Tooth Loss, Bone Loss, & Gum Disease – Baltimore, MA

How Gum Disease Affects Your Entire Mouth

Losing a tooth or several teeth can result in a variety of problems.  Injury, birth defects, or decay can all lead to tooth loss.  Tooth loss or removal can also cause additional dental complications and overall health concerns.

 

Why Choose Harbor Periodontics?

  • Wide Variety of Gum Disease Treatments
  • Computer-Guided Implant Surgery
  • Dental Insurance Accepted

 

Diet

When tooth loss causes the alignment of remaining teeth to shift, it can impair a person’s ability to properly chew food.  If most or all teeth are lost, chewing is virtually impossible, restricting one's diet to soft foods.  A soft food diet is unable to meet the nutritional requirements of the body.  This malnourishment can lead to constipation, arthritis, indigestion, and rheumatism. 

Speech

Our teeth play a significant role in our speech ability.  Sounds from letters like s, z, d, x, n, th, and sh, are formed by tongue-to-tooth contact.  These and other sounds are not easily made if you are missing your teeth and can cause a person to speak with a lisp.  This can be an embarrassing speech abnormality that can at times be difficult to understand.  After tooth loss, your tongue will expand to fill the additional space within your mouth.  A thickened tongue is more difficult to control, impairing pronunciation and causing a person’s speech to be difficult to understand.

Bone Loss in the Jawbone

Your teeth and bite provide important stimulation to your jawbone.  When a tooth is lost, the alveolar bone that formerly supported the tooth no longer receives that stimulation via biting and chewing.  The bone begins to deteriorate from lack of use and is reabsorbed by the body.  This deterioration begins almost immediately after tooth loss and persists throughout a person’s life, although the rates of deterioration vary greatly between individuals.
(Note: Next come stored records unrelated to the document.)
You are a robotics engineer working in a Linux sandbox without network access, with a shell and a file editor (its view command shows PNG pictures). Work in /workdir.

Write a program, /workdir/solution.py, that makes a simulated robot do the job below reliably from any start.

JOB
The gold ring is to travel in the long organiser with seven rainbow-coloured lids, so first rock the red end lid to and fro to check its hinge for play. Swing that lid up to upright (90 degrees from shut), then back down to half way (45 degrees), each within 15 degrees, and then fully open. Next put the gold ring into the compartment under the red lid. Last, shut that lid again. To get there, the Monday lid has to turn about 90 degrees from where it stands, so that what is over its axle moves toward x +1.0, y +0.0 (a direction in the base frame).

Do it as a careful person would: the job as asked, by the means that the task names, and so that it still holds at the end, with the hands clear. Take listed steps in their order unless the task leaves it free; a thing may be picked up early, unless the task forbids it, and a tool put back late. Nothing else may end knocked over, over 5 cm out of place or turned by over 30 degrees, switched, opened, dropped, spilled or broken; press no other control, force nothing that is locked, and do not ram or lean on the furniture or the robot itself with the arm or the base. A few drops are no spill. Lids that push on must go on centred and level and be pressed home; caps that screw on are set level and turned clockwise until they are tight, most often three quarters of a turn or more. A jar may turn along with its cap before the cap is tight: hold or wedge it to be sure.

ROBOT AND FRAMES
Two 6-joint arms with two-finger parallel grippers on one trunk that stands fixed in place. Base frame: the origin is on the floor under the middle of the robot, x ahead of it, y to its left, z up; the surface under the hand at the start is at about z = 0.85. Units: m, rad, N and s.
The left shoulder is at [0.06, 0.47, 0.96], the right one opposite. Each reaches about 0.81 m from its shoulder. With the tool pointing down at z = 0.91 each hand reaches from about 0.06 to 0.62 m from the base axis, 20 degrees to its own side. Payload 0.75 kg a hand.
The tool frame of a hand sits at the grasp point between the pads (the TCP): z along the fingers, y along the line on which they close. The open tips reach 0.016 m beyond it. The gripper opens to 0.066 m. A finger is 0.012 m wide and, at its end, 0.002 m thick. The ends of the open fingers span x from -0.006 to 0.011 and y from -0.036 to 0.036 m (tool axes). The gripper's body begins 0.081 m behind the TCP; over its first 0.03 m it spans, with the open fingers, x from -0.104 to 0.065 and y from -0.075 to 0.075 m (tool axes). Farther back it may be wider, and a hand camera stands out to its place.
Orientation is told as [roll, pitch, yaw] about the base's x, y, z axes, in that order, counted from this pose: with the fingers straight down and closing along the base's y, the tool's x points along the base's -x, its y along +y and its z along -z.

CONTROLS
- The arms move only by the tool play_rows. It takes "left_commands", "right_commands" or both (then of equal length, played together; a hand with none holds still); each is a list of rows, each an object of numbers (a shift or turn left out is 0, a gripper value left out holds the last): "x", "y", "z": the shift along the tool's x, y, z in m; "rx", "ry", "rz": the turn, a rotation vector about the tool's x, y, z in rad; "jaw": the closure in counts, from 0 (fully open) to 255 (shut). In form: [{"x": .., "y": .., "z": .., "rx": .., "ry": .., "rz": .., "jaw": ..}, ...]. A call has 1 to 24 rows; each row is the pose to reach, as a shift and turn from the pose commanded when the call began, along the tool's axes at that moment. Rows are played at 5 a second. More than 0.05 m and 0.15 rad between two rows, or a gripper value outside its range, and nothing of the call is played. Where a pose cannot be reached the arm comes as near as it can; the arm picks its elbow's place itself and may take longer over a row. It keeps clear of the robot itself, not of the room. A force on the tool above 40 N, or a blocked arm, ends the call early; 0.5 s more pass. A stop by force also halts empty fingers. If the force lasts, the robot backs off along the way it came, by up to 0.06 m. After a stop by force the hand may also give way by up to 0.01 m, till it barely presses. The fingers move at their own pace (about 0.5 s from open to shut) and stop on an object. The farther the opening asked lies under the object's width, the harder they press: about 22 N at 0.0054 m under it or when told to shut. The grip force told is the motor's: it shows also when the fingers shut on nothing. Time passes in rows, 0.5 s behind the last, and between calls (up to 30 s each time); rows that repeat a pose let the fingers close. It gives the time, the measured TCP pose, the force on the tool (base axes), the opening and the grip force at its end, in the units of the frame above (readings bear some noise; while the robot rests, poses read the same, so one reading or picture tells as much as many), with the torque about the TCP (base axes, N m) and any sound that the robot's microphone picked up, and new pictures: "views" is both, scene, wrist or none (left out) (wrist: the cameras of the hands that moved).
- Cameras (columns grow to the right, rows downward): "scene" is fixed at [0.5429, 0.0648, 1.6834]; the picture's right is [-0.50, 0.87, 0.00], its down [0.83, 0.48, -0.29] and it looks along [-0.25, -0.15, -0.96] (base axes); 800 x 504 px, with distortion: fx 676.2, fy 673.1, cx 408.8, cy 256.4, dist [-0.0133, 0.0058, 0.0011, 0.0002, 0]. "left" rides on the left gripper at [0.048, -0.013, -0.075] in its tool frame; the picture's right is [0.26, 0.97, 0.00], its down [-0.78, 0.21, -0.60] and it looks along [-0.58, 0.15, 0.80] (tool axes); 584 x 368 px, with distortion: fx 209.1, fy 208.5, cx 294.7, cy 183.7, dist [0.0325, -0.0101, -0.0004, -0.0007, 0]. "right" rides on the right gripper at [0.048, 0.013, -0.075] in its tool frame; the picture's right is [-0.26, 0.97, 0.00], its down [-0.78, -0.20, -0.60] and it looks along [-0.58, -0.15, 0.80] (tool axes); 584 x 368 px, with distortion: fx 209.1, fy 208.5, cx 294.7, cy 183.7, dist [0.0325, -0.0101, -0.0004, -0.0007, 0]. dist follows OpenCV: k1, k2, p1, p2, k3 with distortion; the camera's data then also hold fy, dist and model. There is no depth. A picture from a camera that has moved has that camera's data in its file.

Once deteriorated to a certain point, prosthetic devices such as dentures are no longer useful as there is not enough bone structure to hold them in place.

Misalignment

Misalignment of teeth occurs when remaining teeth do not have an opposing structure (top and bottom pairings) to meet.  Without the oppositional force from a lost paired tooth, the remaining tooth can become loose.  The bone supporting the remaining teeth may also deteriorate from lack of stimulation. The loss of just one tooth can have a domino effect on all those remaining, causing them to shift and potentially altering your bite, which can cause head, neck, and jaw pain.

Facial Appearance

If teeth are missing, the flesh of your lips and cheeks do not have any support.  When you close your mouth, your face will appear “sunken in,” which significantly ages an individual’s appearance.